The Federal Housing Finance Agency (FHFA) today announced the conforming loan limit will remain $417,000 for 2009 for most areas in the U.S. but specified higher limits in certain cities and counties. The conforming loan limit is the maximum size of loans that Fannie Mae and Freddie Mac can purchase in 2009.
According to provisions of the Housing and Economic Recovery Act of 2008 (HERA), the national loan limit is set based on changes in average home prices over the previous year, but cannot decline from year to year. Loan limits for two-, three-, and four-unit properties in 2009 will remain at 2008 levels as well: $533,850, $645,300, and $801,950 respectively, for homes in the continental U.S.
The national limit was left unchanged at $417,000 based on declines in FHFA’s monthly and quarterly house price indexes over the past year. The monthly purchase-only index declined 5.9 percent over the 12 months ending August 2008, and the quarterly all-transactions index dropped 1.7 percent from second quarter 2007 to second quarter 2008. Virtually every other measure of house prices has also fallen, with many showing even larger declines. FHFA has not yet determined whether it will continue to use a currently existing FHFA price index to gauge price movements in future years. For this year, however, all reliable metrics point to lower prices, and a price decline of any size is sufficient to determine that the national limit will not change.
Following the provisions of HERA, FHFA has set loan limits for “high-cost” areas in 2009. These limits are set equal to 115 percent of local median house prices and cannot exceed 150 percent of the standard limit, which is $625,500 for one-unit homes in the continental U.S. The new limits affect loans purchased by an Enterprise in 2009, unless the loans were made permanently eligible for purchase under the Economic Stimulus Act enacted earlier in 2008 and has generally higher limits.
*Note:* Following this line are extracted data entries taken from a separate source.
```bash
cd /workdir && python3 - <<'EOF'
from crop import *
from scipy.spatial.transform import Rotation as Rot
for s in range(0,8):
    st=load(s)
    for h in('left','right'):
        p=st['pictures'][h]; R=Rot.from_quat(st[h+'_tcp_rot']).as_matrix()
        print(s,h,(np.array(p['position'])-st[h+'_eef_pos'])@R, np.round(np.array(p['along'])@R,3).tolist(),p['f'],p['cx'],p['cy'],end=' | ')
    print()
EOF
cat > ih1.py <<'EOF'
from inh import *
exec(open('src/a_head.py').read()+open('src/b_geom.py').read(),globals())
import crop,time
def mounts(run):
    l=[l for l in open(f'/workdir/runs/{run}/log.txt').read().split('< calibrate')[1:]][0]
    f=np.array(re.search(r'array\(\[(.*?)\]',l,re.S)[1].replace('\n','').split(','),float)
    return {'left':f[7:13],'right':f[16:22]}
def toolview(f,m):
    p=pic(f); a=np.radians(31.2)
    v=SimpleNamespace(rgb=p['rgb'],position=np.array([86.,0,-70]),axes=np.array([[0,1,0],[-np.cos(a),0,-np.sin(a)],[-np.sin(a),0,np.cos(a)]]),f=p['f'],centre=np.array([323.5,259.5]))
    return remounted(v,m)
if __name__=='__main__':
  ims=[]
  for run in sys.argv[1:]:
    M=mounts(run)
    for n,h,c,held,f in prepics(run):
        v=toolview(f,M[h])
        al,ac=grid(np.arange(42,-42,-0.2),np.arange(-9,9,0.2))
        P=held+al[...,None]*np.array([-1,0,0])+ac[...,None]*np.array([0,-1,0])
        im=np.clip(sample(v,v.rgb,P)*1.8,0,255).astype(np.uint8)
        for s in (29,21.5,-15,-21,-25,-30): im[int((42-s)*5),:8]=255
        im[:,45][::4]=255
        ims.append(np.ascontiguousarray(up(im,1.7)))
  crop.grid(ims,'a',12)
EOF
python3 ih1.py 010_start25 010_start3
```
Under rules set forth in the Stimulus Act, loans originated in 2008 and the second half of 2007 are subject to limits of 125 percent of local price medians up to a maximum of $729,750. As a result of the difference in the formula for determining high-cost area limits, many of the high-cost area loan limits are different for 2009 than they were for 2008. They are generally lower because of the lower median price multiplier in HERA (i.e., loan limits are 115 percent rather than 125 percent of median prices) and the lower ceiling ($625,500 rather than $729,570). For loans originated during the period covered by the Stimulus Act, the higher of those limits and the 2009 limits will apply.
In calculating loan limits, FHFA used median house price estimates calculated by the Federal Housing Administration (FHA) of the Department of Housing and Urban Development (HUD). Those values have been estimated in a manner consistent with requirements of the National Housing Act, which requires that median prices for all counties in metropolitan statistical areas (MSAs) be set equal to the median price for the highest-cost county. FHA has estimated median house prices for the purpose of setting its own loan limits and has used data from a number of sources, including aggregated county recorder data (supplied by Radar Logic), the American Community Survey, and the National Association of Realtors.
HUD will allow a 30-day appeals period for those wishing to contest its median price estimates. Appeals are to be based upon data suggesting a potentially higher price median for a given area. Details concerning the appeals process will be released today in an FHA mortgagee letter. To the extent that appeals are deemed valid and HUD’s median price estimates change in response to the one-time appeals process, the FHFA loan limits will be changed to reflect the updated data.
While FHFA has used median house prices estimated by FHA for 2009 loan limits, it may choose alternative methods in future years. FHFA will be seeking public comment on a forthcoming proposal concerning the best approach to measuring price medians for this application.
As in previous years, the 2009 maximum conforming limits are higher in Alaska, Hawaii, Guam, and the U.S. Virgin Islands than in the contiguous U.S. In those areas, as delineated in the attached list, loan limits vary from $625,500 to $721,050 for one-unit properties.
In addition to a table containing a list of all conforming loan limits for all U.S. counties and statistically equivalent areas, also attached is a list showing only those areas where 2009 loan limits are set by the high-cost area provisions in HERA. These areas have loan limits above $417,000 for one-unit properties in the continental U.S. and above $625,500 for properties in Alaska, Hawaii, Guam and the U.S. Virgin Islands.